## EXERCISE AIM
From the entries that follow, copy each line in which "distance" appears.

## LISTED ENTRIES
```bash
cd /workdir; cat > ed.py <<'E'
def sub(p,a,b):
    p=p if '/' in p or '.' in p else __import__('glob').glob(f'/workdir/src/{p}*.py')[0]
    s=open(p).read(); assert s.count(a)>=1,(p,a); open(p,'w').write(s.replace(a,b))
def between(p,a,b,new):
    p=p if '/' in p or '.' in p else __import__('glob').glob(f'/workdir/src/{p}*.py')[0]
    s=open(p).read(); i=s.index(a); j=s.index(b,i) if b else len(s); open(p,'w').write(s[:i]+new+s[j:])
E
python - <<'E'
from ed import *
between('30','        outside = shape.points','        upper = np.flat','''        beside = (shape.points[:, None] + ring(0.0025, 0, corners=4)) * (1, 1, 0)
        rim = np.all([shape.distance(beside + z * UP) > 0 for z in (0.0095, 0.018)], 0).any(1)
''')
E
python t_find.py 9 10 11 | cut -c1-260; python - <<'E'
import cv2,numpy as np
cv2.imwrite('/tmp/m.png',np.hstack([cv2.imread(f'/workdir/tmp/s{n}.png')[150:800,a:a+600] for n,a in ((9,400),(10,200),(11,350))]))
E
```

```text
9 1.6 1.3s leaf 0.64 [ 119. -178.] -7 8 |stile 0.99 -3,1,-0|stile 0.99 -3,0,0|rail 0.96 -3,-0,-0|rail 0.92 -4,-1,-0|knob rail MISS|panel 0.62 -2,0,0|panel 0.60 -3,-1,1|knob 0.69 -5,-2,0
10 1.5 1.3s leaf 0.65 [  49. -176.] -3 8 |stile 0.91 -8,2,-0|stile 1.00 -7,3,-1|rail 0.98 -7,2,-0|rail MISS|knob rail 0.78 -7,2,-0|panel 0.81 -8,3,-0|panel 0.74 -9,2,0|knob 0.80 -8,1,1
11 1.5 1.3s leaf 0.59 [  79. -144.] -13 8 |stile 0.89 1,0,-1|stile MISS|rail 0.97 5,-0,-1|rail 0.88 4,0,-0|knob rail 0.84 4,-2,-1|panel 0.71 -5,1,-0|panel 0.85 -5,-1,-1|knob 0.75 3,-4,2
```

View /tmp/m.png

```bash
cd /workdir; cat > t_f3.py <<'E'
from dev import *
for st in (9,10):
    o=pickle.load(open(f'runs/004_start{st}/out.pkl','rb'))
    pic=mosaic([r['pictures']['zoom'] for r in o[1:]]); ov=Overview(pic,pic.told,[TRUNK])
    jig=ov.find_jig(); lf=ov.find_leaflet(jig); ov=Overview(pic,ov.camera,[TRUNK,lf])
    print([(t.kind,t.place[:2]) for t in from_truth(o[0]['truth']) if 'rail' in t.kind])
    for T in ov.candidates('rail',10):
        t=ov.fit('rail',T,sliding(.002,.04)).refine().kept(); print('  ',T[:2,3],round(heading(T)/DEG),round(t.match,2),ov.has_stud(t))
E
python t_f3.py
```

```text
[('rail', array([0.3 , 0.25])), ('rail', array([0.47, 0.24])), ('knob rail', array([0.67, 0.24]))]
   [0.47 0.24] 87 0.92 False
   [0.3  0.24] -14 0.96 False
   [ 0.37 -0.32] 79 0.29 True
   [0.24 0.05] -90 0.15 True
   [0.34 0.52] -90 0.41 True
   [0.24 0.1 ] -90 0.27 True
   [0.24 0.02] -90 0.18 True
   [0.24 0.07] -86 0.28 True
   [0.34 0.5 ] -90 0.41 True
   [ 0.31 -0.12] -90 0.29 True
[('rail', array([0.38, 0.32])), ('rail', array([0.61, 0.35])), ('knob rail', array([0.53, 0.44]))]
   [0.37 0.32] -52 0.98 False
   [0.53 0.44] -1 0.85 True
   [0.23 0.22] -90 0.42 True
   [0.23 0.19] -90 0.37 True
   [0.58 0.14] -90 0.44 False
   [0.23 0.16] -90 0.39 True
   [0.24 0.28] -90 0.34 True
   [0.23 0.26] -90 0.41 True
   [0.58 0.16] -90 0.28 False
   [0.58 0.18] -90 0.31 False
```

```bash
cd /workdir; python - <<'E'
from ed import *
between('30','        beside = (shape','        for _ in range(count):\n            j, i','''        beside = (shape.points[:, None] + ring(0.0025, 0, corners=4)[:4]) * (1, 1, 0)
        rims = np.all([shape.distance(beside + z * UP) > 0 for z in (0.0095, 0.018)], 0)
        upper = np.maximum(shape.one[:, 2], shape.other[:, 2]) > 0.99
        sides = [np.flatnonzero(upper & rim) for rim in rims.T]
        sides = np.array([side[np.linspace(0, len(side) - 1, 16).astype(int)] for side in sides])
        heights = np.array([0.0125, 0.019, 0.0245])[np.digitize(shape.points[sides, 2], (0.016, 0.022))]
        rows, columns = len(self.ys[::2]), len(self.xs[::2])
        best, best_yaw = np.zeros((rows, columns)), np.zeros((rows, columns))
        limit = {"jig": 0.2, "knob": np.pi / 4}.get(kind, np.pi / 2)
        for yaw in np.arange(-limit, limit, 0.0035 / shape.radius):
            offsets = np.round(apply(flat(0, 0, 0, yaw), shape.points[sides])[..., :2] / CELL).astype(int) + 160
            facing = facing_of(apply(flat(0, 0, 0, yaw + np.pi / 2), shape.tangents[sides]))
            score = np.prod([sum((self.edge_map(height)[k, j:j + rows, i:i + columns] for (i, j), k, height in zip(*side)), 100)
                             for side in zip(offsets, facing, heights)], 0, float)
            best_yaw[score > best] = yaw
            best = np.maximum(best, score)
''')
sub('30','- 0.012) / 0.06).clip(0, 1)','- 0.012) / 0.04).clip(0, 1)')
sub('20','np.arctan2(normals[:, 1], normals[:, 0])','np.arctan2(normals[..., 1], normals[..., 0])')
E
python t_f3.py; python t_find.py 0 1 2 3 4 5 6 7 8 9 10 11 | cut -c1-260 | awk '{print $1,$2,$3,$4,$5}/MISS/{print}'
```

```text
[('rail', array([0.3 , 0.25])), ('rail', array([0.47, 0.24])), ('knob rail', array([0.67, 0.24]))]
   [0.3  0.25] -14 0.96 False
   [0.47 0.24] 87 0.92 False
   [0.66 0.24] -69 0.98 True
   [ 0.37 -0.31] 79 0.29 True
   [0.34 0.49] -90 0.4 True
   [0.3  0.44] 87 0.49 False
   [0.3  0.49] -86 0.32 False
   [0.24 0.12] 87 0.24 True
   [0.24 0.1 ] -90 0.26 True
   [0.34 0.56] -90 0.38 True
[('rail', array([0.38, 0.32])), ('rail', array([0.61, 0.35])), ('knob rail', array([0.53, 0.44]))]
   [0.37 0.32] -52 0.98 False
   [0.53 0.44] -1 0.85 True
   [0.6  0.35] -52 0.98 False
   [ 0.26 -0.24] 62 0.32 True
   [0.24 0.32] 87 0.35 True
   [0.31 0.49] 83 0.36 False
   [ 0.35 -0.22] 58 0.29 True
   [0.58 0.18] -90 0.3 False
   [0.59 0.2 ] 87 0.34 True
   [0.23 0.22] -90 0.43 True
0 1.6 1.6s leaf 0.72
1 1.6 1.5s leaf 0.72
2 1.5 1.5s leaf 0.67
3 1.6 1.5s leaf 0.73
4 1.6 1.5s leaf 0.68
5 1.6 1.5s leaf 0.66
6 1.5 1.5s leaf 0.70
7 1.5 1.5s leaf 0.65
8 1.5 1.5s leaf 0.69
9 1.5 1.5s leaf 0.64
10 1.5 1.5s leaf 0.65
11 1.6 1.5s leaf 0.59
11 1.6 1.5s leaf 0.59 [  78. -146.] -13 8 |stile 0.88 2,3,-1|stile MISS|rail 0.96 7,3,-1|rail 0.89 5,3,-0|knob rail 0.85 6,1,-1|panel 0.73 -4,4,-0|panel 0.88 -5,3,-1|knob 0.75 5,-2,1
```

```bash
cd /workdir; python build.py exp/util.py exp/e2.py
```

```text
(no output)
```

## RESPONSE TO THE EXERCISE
        rim = np.all([shape.distance(beside + z * UP) > 0 for z in (0.0095, 0.018)], 0).any(1)
        rims = np.all([shape.distance(beside + z * UP) > 0 for z in (0.0095, 0.018)], 0)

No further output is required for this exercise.